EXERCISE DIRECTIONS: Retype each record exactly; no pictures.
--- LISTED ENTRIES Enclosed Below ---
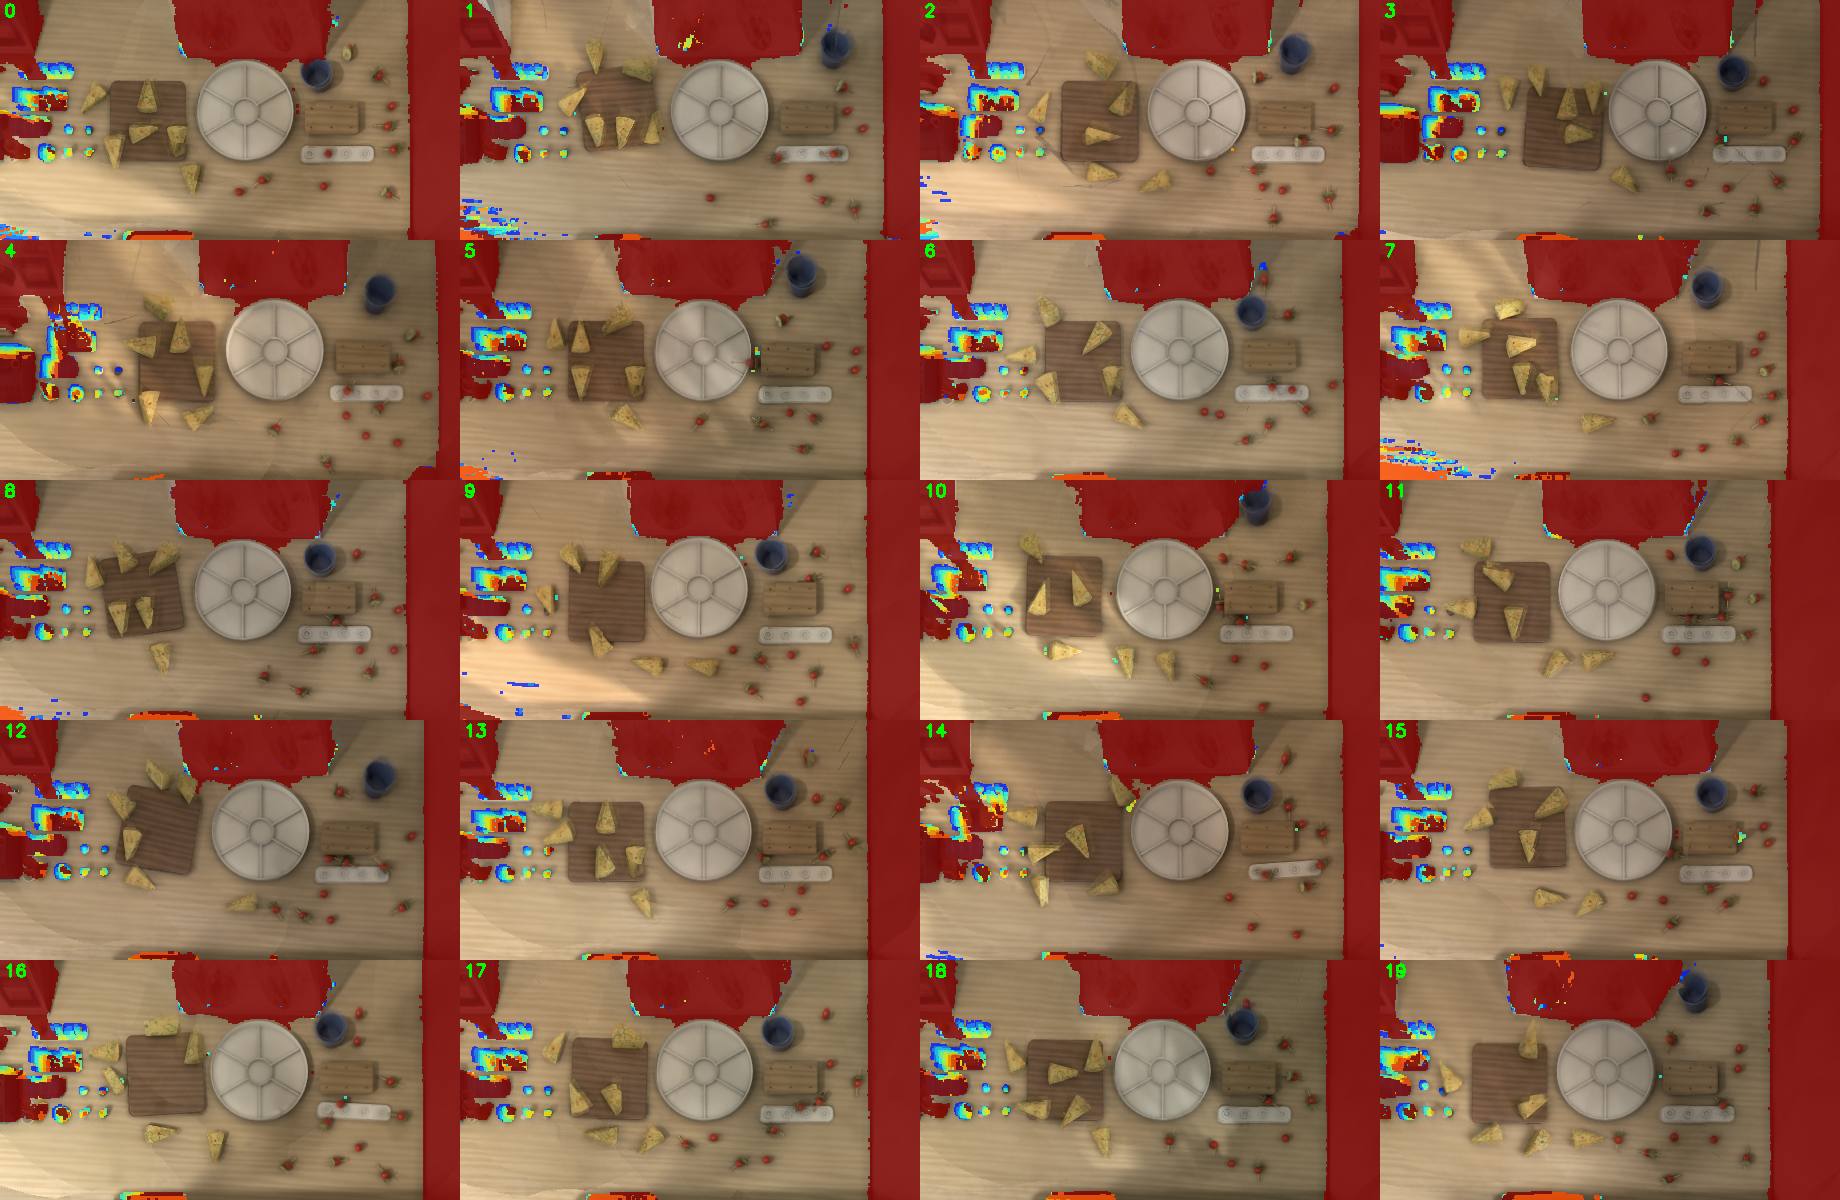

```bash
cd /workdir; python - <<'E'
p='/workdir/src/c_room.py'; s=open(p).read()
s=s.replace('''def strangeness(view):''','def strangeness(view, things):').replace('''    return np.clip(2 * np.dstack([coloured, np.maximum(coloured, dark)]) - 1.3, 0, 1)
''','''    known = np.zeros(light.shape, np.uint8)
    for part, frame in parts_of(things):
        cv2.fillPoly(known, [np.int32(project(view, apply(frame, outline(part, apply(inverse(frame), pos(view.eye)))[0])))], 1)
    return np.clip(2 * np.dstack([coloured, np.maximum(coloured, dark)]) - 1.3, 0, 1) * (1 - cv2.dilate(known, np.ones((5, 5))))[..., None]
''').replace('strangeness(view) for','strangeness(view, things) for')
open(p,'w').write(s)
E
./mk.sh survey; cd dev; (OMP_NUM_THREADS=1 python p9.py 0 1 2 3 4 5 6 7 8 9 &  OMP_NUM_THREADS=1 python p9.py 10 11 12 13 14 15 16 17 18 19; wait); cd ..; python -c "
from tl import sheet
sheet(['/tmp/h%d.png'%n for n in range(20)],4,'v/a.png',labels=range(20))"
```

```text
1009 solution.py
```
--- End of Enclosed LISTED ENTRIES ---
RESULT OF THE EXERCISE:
```bash
cd /workdir; python - <<'E'
p='/workdir/src/c_room.py'; s=open(p).read()
s=s.replace('''def strangeness(view):''','def strangeness(view, things):').replace('''    return np.clip(2 * np.dstack([coloured, np.maximum(coloured, dark)]) - 1.3, 0, 1)
''','''    known = np.zeros(light.shape, np.uint8)
    for part, frame in parts_of(things):
        cv2.fillPoly(known, [np.int32(project(view, apply(frame, outline(part, apply(inverse(frame), pos(view.eye)))[0])))], 1)
    return np.clip(2 * np.dstack([coloured, np.maximum(coloured, dark)]) - 1.3, 0, 1) * (1 - cv2.dilate(known, np.ones((5, 5))))[..., None]
''').replace('strangeness(view) for','strangeness(view, things) for')
open(p,'w').write(s)
E
./mk.sh survey; cd dev; (OMP_NUM_THREADS=1 python p9.py 0 1 2 3 4 5 6 7 8 9 &  OMP_NUM_THREADS=1 python p9.py 10 11 12 13 14 15 16 17 18 19; wait); cd ..; python -c "
from tl import sheet
sheet(['/tmp/h%d.png'%n for n in range(20)],4,'v/a.png',labels=range(20))"
```

```text
1009 solution.py
```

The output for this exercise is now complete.